By definition, $\pi_1^{\operatorname{et}}(\operatorname{Spec}(\mathbb Z)\setminus\{p_1,\ldots,p_n\})=\operatorname{Gal}(K/\mathbb Q)$ where $K$ is the maximal extension of $\mathbb Q$ unramified away from $\{p_1,\ldots,p_n\}$. In the standard analogy due to Mazur, this should be thought of as the fundamental group of a $3$-manifold (perhaps $\mathbb S^3$) minus some link $L=K_{p_1}\cup\cdots\cup K_{p_n}$. Now, we know from topology that for any link $L$ in any $3$-manifold $M$, $\pi_1(M\setminus L)$ is finitely presented, however the proof involves lots of "cutting" up of the manifold into simplices, and this type of argument seems unlikely to apply in the case of $\operatorname{Spec}(\mathbb Z)$.
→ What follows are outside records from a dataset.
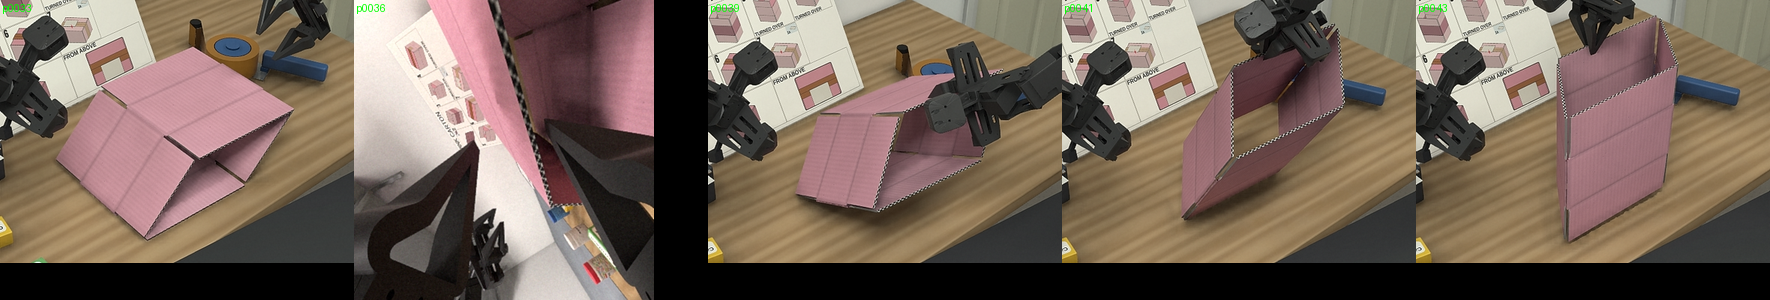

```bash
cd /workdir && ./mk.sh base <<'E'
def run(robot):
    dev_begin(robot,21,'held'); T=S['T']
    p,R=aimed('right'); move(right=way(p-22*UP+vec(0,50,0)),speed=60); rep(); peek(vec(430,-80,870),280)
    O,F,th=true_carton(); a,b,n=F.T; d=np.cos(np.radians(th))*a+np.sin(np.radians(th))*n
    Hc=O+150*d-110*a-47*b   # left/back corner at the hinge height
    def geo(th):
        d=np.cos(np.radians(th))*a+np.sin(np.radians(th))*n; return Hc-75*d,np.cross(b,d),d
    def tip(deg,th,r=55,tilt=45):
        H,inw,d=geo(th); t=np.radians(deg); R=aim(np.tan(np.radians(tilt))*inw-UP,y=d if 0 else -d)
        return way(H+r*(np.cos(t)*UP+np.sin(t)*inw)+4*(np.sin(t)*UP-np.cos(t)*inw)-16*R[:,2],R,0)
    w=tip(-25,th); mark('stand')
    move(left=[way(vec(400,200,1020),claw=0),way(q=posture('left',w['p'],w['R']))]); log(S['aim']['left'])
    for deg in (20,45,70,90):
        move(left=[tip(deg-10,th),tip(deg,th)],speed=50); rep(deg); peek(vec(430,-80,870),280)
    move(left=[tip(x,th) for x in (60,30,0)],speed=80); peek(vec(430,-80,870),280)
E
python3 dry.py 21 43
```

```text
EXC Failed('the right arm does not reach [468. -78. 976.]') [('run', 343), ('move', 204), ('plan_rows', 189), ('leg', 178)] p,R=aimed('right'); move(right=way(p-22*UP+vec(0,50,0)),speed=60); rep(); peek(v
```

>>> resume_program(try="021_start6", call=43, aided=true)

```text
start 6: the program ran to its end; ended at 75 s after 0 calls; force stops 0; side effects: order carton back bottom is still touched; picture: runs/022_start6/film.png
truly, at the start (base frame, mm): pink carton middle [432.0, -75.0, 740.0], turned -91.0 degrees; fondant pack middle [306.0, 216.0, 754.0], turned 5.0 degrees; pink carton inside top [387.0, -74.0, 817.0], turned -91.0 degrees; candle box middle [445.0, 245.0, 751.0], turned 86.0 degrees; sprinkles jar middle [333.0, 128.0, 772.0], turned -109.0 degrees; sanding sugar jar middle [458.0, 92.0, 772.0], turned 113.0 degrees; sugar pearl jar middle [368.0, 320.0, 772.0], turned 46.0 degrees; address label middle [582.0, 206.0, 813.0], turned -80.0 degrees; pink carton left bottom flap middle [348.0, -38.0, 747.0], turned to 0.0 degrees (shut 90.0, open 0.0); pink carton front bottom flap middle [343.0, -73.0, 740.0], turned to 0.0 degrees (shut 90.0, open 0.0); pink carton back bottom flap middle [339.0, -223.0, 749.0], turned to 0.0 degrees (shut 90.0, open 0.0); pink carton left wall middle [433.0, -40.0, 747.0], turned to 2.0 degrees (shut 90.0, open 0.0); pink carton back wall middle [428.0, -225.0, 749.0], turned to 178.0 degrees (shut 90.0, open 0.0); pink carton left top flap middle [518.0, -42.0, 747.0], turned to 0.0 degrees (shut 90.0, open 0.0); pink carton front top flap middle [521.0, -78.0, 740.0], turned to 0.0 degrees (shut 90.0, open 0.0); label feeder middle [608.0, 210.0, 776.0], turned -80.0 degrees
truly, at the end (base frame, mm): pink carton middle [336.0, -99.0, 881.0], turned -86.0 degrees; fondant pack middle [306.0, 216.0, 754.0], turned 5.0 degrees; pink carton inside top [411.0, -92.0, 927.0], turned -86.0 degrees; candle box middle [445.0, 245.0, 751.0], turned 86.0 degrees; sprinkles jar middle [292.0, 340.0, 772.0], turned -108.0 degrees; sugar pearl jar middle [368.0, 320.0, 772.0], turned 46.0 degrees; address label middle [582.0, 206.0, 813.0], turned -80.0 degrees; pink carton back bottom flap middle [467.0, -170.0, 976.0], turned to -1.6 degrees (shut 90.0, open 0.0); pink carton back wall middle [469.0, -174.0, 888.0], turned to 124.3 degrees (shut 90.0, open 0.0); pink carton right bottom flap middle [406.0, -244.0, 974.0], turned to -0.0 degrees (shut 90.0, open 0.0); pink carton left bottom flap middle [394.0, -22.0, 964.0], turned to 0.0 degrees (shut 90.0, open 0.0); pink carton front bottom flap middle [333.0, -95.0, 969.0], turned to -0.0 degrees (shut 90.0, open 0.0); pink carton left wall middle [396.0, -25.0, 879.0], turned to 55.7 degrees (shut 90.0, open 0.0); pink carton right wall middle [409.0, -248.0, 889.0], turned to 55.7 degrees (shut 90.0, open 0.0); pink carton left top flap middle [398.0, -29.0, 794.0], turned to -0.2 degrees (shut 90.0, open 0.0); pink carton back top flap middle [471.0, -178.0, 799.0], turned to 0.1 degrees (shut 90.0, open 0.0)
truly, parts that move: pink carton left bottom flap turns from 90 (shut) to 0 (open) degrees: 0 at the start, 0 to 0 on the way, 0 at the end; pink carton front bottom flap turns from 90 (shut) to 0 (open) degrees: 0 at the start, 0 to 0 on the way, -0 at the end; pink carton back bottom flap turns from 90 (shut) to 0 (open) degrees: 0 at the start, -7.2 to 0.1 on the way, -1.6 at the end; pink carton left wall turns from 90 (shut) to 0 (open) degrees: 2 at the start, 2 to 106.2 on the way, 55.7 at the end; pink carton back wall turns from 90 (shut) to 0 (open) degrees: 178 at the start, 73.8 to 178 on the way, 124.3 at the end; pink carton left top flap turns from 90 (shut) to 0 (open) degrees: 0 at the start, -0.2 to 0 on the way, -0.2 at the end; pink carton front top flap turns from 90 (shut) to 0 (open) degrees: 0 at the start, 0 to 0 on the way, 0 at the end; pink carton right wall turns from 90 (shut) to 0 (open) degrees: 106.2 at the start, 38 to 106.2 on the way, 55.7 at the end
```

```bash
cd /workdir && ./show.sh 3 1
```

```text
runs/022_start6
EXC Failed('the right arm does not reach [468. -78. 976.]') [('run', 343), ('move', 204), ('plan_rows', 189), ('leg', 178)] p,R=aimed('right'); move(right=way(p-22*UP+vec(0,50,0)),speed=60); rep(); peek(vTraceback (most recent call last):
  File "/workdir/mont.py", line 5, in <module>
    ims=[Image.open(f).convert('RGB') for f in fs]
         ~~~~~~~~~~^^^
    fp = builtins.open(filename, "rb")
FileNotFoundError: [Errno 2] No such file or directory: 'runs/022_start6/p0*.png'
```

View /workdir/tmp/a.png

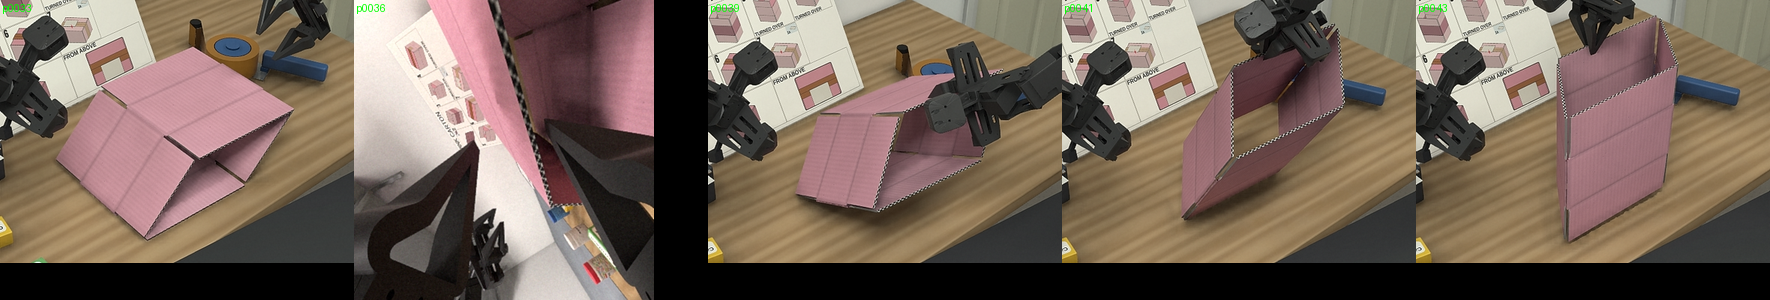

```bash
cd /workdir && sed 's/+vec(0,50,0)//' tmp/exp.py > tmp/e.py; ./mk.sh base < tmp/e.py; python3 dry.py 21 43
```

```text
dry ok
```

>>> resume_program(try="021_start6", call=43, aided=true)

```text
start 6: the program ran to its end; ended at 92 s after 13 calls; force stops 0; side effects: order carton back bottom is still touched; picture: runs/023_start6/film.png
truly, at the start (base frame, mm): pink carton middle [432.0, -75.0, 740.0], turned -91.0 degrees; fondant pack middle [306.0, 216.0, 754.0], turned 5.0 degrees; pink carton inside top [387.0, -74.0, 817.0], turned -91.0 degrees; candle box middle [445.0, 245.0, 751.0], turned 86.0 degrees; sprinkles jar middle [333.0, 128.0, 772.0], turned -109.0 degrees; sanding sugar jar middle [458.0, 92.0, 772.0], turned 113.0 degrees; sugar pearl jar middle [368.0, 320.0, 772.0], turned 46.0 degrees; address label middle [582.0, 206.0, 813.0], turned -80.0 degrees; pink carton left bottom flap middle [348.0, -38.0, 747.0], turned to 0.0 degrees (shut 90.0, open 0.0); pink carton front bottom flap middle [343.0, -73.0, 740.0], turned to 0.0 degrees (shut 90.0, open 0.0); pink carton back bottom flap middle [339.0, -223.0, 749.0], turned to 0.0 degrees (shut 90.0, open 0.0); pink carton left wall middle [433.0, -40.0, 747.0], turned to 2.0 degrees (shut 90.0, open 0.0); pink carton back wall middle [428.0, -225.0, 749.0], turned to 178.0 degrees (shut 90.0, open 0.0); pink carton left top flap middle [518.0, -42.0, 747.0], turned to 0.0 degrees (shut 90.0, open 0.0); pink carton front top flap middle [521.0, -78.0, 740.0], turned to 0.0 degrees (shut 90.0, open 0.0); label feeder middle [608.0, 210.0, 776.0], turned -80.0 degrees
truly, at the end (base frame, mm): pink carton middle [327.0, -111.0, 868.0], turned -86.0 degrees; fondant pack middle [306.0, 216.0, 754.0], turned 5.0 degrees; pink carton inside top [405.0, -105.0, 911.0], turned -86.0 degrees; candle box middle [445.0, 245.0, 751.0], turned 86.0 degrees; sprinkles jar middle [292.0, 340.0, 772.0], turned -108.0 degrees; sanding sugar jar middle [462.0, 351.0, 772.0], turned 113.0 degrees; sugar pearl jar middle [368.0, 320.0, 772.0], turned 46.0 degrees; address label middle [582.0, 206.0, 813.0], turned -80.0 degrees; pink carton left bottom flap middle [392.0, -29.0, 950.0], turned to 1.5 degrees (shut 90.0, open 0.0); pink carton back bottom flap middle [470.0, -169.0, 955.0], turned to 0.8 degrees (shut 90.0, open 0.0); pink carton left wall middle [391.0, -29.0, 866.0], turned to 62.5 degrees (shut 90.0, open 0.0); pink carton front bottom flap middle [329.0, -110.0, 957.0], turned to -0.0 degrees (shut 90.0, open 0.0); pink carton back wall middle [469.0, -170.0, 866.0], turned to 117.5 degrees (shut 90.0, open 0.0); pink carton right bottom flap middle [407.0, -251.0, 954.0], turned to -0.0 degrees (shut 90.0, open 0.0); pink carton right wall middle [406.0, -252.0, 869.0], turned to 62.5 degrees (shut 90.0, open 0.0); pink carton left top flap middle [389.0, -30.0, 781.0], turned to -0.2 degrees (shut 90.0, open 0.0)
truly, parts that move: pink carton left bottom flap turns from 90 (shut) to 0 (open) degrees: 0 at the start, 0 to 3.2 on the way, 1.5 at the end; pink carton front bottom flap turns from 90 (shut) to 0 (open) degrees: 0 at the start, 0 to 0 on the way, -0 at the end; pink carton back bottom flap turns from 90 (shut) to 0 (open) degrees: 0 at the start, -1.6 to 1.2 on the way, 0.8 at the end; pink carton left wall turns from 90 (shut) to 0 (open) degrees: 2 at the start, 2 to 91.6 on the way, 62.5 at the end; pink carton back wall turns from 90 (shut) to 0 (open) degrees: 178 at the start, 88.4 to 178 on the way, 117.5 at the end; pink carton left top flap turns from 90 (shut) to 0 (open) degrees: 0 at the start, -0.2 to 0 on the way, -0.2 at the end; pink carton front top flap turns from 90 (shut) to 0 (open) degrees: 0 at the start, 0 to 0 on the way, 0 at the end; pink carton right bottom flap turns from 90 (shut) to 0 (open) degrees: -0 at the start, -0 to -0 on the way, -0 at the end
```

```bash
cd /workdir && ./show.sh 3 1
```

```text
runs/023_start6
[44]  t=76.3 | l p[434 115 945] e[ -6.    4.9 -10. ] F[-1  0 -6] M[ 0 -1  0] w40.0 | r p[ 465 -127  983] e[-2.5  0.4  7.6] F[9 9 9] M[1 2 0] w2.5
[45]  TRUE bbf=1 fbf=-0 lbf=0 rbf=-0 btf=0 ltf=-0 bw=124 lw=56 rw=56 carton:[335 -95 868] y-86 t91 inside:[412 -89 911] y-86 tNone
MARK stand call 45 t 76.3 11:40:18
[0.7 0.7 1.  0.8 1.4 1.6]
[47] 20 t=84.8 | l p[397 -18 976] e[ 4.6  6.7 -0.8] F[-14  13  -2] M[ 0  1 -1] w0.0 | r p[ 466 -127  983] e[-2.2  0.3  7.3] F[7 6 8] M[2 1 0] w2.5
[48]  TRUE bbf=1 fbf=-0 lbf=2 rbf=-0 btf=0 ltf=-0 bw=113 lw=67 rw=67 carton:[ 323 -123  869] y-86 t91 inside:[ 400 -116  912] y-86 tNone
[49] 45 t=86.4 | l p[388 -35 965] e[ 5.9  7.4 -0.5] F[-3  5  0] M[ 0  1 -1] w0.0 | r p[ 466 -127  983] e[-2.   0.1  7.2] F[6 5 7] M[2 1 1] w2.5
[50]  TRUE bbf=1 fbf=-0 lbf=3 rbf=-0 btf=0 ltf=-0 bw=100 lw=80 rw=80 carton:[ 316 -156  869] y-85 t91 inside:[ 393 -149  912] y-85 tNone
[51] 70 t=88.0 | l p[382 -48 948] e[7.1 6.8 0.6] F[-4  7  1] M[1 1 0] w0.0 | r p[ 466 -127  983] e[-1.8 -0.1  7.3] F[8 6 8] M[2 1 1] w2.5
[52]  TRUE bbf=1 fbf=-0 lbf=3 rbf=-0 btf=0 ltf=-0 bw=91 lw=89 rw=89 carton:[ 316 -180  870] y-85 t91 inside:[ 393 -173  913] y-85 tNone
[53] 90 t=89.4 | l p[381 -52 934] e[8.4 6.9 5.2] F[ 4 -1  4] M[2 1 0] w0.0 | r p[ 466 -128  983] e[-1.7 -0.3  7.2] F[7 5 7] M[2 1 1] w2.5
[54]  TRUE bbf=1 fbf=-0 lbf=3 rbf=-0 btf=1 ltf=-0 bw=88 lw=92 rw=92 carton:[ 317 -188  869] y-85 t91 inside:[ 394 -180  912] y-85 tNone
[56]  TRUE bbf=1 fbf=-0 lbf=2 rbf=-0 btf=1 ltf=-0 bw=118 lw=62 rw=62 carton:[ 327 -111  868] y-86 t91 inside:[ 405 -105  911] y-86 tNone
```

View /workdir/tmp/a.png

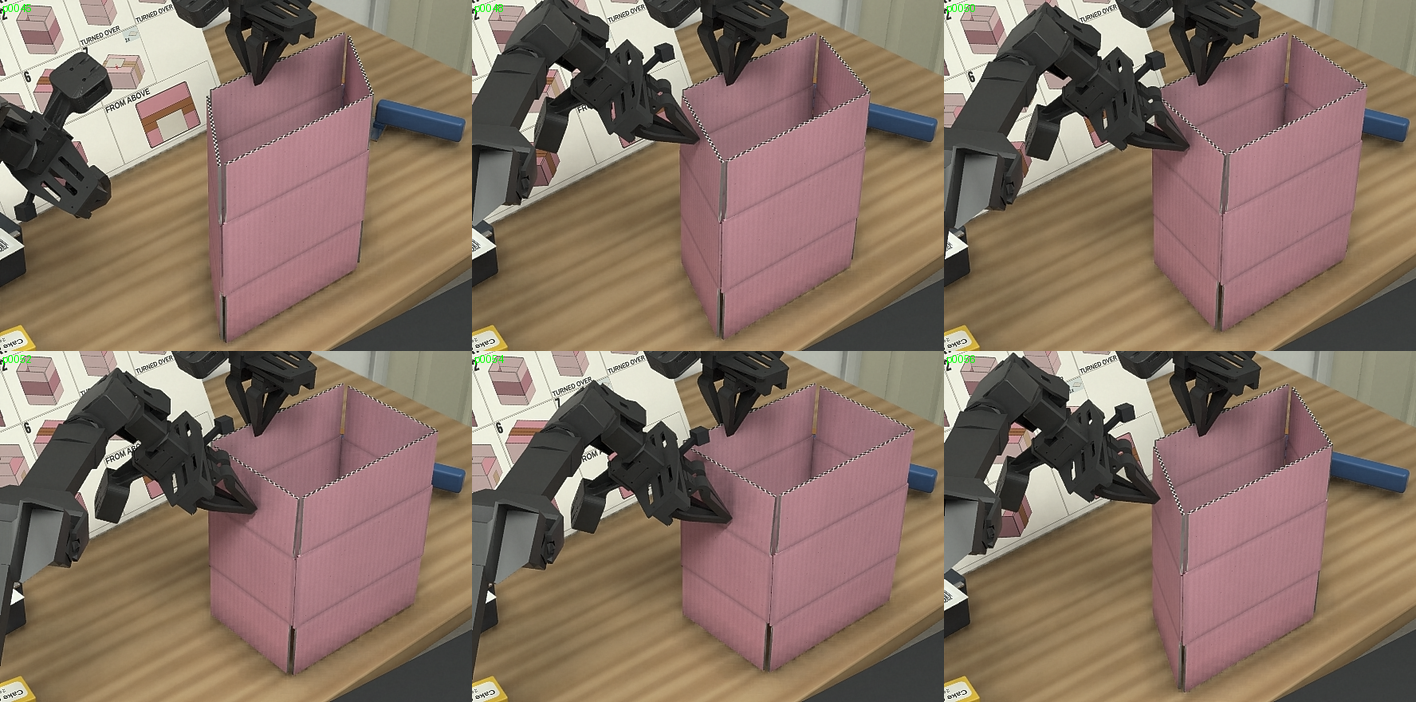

My question is about $\pi_1^{\operatorname{et}}(\operatorname{Spec}(\mathbb Z)\setminus\{p_1,\ldots,p_n\})$: is it the profinite completion of a finitely presented group? What if we replace $\mathbb Q$ with a number field?

I guess I could really just forget about the primes, and ask the same question for $\pi_1^{\operatorname{et}}(\operatorname{Spec}\mathcal O_F)$ for any number field $F$ (it's just that this is trivial when $F=\mathbb Q$, though otherwise probably not).

Also, what types of consequences does/would this have, if true?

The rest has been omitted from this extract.